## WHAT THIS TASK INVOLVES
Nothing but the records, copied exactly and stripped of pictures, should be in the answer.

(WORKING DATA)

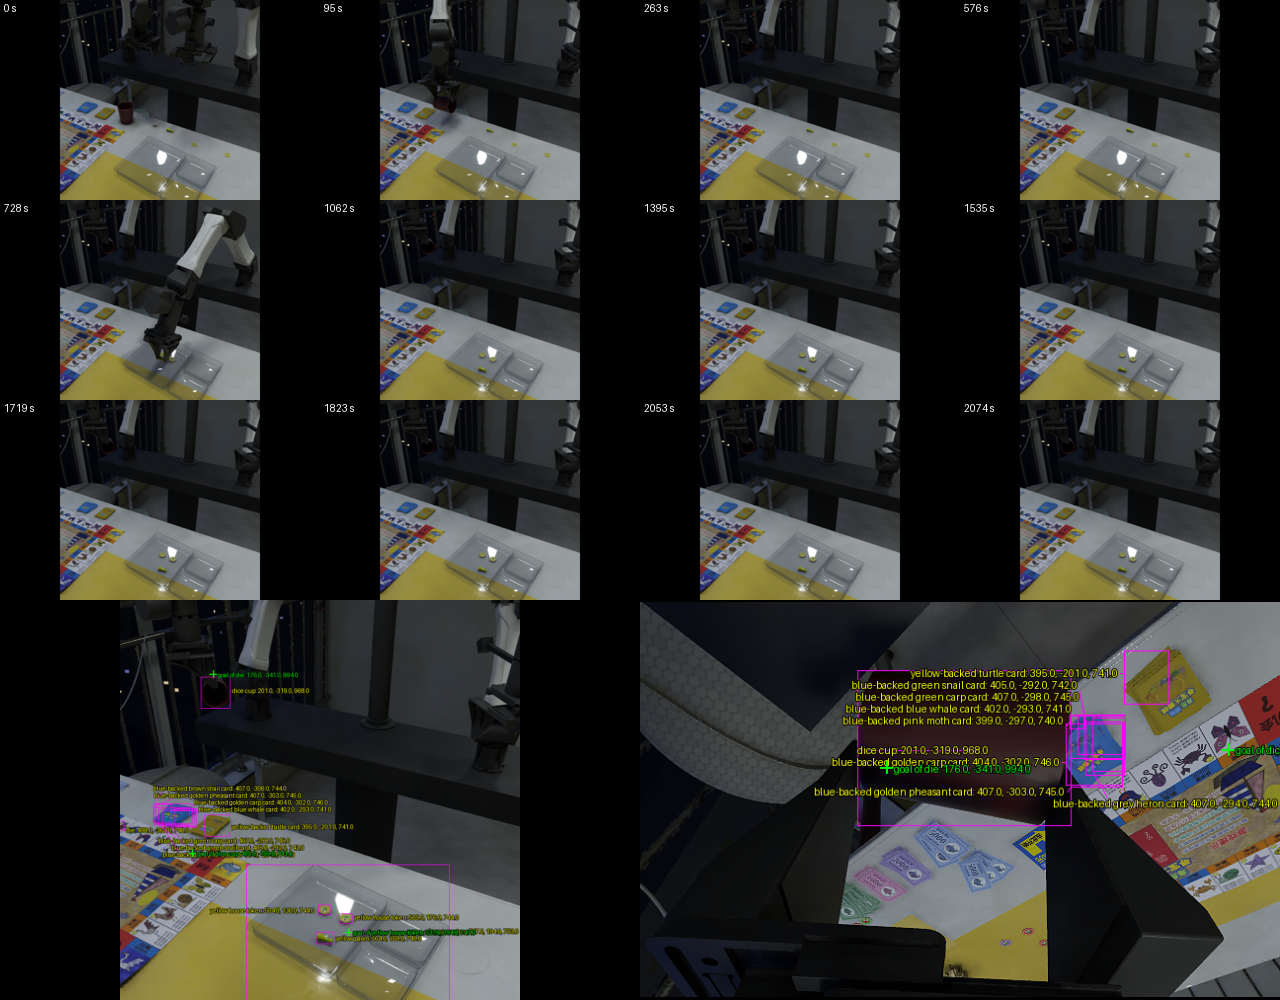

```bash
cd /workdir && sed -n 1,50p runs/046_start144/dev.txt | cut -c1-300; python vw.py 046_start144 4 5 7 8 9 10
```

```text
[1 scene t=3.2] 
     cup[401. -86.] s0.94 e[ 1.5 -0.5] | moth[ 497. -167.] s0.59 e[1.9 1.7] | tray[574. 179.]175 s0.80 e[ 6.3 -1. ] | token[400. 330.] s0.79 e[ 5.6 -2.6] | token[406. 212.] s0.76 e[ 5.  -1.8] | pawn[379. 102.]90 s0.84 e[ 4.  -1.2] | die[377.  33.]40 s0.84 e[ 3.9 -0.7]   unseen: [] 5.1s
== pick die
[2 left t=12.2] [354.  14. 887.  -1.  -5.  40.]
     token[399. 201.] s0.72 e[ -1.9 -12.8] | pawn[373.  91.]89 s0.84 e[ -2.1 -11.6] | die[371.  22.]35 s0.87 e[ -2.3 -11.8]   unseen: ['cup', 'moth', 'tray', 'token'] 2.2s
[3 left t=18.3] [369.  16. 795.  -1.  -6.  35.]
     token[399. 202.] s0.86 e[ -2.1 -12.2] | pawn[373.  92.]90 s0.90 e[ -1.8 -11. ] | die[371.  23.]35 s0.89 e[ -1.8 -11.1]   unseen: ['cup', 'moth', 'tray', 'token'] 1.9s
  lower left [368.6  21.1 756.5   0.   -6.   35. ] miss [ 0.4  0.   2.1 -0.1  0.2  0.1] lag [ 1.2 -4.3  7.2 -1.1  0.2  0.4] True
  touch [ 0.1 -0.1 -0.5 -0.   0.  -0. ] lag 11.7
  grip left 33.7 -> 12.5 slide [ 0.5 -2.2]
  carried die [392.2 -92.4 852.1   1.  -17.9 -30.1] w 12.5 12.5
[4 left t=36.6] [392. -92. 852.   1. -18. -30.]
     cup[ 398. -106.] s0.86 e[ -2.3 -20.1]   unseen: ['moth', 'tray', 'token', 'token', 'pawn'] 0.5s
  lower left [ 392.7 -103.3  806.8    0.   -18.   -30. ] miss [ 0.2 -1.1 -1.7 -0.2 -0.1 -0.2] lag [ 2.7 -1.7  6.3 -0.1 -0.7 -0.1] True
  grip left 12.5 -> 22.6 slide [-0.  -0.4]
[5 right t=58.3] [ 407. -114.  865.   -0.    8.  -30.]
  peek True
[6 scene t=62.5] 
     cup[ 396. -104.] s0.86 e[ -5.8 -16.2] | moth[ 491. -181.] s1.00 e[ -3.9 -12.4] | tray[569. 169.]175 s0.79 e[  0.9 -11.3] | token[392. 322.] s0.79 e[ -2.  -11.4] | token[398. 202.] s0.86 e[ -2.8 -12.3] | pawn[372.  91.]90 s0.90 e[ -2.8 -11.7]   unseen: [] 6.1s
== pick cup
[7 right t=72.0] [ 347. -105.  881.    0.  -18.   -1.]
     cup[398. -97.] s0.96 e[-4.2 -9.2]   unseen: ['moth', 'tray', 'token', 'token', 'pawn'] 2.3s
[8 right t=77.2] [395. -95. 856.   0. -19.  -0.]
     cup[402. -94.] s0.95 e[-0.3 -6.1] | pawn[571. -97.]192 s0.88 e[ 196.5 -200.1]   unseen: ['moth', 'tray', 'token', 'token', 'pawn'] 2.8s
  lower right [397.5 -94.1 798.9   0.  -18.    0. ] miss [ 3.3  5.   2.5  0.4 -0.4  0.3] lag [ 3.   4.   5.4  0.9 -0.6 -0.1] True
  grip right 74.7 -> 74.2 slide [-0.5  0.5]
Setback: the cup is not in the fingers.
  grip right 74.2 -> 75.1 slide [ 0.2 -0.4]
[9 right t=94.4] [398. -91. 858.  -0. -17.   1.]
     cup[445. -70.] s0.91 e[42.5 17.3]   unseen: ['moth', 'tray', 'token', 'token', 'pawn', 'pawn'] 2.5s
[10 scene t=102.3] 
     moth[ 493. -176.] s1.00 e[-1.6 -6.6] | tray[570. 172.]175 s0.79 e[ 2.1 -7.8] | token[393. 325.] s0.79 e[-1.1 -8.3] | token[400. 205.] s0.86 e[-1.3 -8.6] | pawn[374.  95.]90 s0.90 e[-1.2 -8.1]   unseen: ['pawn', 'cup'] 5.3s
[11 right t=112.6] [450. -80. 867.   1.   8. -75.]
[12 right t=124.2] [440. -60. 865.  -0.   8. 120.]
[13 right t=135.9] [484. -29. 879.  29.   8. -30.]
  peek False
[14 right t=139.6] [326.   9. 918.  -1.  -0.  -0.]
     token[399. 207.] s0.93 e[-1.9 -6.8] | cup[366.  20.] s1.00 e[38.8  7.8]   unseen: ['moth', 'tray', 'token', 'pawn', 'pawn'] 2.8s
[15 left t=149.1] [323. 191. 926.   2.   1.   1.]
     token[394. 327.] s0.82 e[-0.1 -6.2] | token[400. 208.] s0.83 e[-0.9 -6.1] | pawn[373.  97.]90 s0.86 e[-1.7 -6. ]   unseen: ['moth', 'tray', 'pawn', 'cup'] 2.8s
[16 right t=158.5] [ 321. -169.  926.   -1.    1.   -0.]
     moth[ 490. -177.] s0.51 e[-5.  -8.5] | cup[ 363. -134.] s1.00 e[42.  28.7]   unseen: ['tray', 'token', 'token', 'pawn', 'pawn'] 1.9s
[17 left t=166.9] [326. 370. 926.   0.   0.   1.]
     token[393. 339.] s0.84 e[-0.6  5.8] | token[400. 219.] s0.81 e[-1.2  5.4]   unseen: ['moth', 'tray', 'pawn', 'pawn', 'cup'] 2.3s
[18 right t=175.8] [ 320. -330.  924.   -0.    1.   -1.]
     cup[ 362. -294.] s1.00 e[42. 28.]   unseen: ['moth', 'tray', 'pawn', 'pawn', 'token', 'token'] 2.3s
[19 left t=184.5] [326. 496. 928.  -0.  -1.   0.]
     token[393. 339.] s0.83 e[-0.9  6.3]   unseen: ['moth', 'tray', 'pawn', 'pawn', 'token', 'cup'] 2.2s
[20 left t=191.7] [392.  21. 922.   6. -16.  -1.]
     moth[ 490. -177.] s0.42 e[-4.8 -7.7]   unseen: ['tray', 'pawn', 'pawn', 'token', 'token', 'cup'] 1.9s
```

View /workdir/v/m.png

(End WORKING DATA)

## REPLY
```bash
cd /workdir && sed -n 1,50p runs/046_start144/dev.txt | cut -c1-300; python vw.py 046_start144 4 5 7 8 9 10
```

```text
[1 scene t=3.2] 
     cup[401. -86.] s0.94 e[ 1.5 -0.5] | moth[ 497. -167.] s0.59 e[1.9 1.7] | tray[574. 179.]175 s0.80 e[ 6.3 -1. ] | token[400. 330.] s0.79 e[ 5.6 -2.6] | token[406. 212.] s0.76 e[ 5.  -1.8] | pawn[379. 102.]90 s0.84 e[ 4.  -1.2] | die[377.  33.]40 s0.84 e[ 3.9 -0.7]   unseen: [] 5.1s
== pick die
[2 left t=12.2] [354.  14. 887.  -1.  -5.  40.]
     token[399. 201.] s0.72 e[ -1.9 -12.8] | pawn[373.  91.]89 s0.84 e[ -2.1 -11.6] | die[371.  22.]35 s0.87 e[ -2.3 -11.8]   unseen: ['cup', 'moth', 'tray', 'token'] 2.2s
[3 left t=18.3] [369.  16. 795.  -1.  -6.  35.]
     token[399. 202.] s0.86 e[ -2.1 -12.2] | pawn[373.  92.]90 s0.90 e[ -1.8 -11. ] | die[371.  23.]35 s0.89 e[ -1.8 -11.1]   unseen: ['cup', 'moth', 'tray', 'token'] 1.9s
  lower left [368.6  21.1 756.5   0.   -6.   35. ] miss [ 0.4  0.   2.1 -0.1  0.2  0.1] lag [ 1.2 -4.3  7.2 -1.1  0.2  0.4] True
  touch [ 0.1 -0.1 -0.5 -0.   0.  -0. ] lag 11.7
  grip left 33.7 -> 12.5 slide [ 0.5 -2.2]
  carried die [392.2 -92.4 852.1   1.  -17.9 -30.1] w 12.5 12.5
[4 left t=36.6] [392. -92. 852.   1. -18. -30.]
     cup[ 398. -106.] s0.86 e[ -2.3 -20.1]   unseen: ['moth', 'tray', 'token', 'token', 'pawn'] 0.5s
  lower left [ 392.7 -103.3  806.8    0.   -18.   -30. ] miss [ 0.2 -1.1 -1.7 -0.2 -0.1 -0.2] lag [ 2.7 -1.7  6.3 -0.1 -0.7 -0.1] True
  grip left 12.5 -> 22.6 slide [-0.  -0.4]
[5 right t=58.3] [ 407. -114.  865.   -0.    8.  -30.]
  peek True
[6 scene t=62.5] 
     cup[ 396. -104.] s0.86 e[ -5.8 -16.2] | moth[ 491. -181.] s1.00 e[ -3.9 -12.4] | tray[569. 169.]175 s0.79 e[  0.9 -11.3] | token[392. 322.] s0.79 e[ -2.  -11.4] | token[398. 202.] s0.86 e[ -2.8 -12.3] | pawn[372.  91.]90 s0.90 e[ -2.8 -11.7]   unseen: [] 6.1s
== pick cup
[7 right t=72.0] [ 347. -105.  881.    0.  -18.   -1.]
     cup[398. -97.] s0.96 e[-4.2 -9.2]   unseen: ['moth', 'tray', 'token', 'token', 'pawn'] 2.3s
[8 right t=77.2] [395. -95. 856.   0. -19.  -0.]
     cup[402. -94.] s0.95 e[-0.3 -6.1] | pawn[571. -97.]192 s0.88 e[ 196.5 -200.1]   unseen: ['moth', 'tray', 'token', 'token', 'pawn'] 2.8s
  lower right [397.5 -94.1 798.9   0.  -18.    0. ] miss [ 3.3  5.   2.5  0.4 -0.4  0.3] lag [ 3.   4.   5.4  0.9 -0.6 -0.1] True
  grip right 74.7 -> 74.2 slide [-0.5  0.5]
Setback: the cup is not in the fingers.
  grip right 74.2 -> 75.1 slide [ 0.2 -0.4]
[9 right t=94.4] [398. -91. 858.  -0. -17.   1.]
     cup[445. -70.] s0.91 e[42.5 17.3]   unseen: ['moth', 'tray', 'token', 'token', 'pawn', 'pawn'] 2.5s
[10 scene t=102.3] 
     moth[ 493. -176.] s1.00 e[-1.6 -6.6] | tray[570. 172.]175 s0.79 e[ 2.1 -7.8] | token[393. 325.] s0.79 e[-1.1 -8.3] | token[400. 205.] s0.86 e[-1.3 -8.6] | pawn[374.  95.]90 s0.90 e[-1.2 -8.1]   unseen: ['pawn', 'cup'] 5.3s
[11 right t=112.6] [450. -80. 867.   1.   8. -75.]
[12 right t=124.2] [440. -60. 865.  -0.   8. 120.]
[13 right t=135.9] [484. -29. 879.  29.   8. -30.]
  peek False
[14 right t=139.6] [326.   9. 918.  -1.  -0.  -0.]
     token[399. 207.] s0.93 e[-1.9 -6.8] | cup[366.  20.] s1.00 e[38.8  7.8]   unseen: ['moth', 'tray', 'token', 'pawn', 'pawn'] 2.8s
[15 left t=149.1] [323. 191. 926.   2.   1.   1.]
     token[394. 327.] s0.82 e[-0.1 -6.2] | token[400. 208.] s0.83 e[-0.9 -6.1] | pawn[373.  97.]90 s0.86 e[-1.7 -6. ]   unseen: ['moth', 'tray', 'pawn', 'cup'] 2.8s
[16 right t=158.5] [ 321. -169.  926.   -1.    1.   -0.]
     moth[ 490. -177.] s0.51 e[-5.  -8.5] | cup[ 363. -134.] s1.00 e[42.  28.7]   unseen: ['tray', 'token', 'token', 'pawn', 'pawn'] 1.9s
[17 left t=166.9] [326. 370. 926.   0.   0.   1.]
     token[393. 339.] s0.84 e[-0.6  5.8] | token[400. 219.] s0.81 e[-1.2  5.4]   unseen: ['moth', 'tray', 'pawn', 'pawn', 'cup'] 2.3s
[18 right t=175.8] [ 320. -330.  924.   -0.    1.   -1.]
     cup[ 362. -294.] s1.00 e[42. 28.]   unseen: ['moth', 'tray', 'pawn', 'pawn', 'token', 'token'] 2.3s
[19 left t=184.5] [326. 496. 928.  -0.  -1.   0.]
     token[393. 339.] s0.83 e[-0.9  6.3]   unseen: ['moth', 'tray', 'pawn', 'pawn', 'token', 'cup'] 2.2s
[20 left t=191.7] [392.  21. 922.   6. -16.  -1.]
     moth[ 490. -177.] s0.42 e[-4.8 -7.7]   unseen: ['tray', 'pawn', 'pawn', 'token', 'token', 'cup'] 1.9s
```

View /workdir/v/m.png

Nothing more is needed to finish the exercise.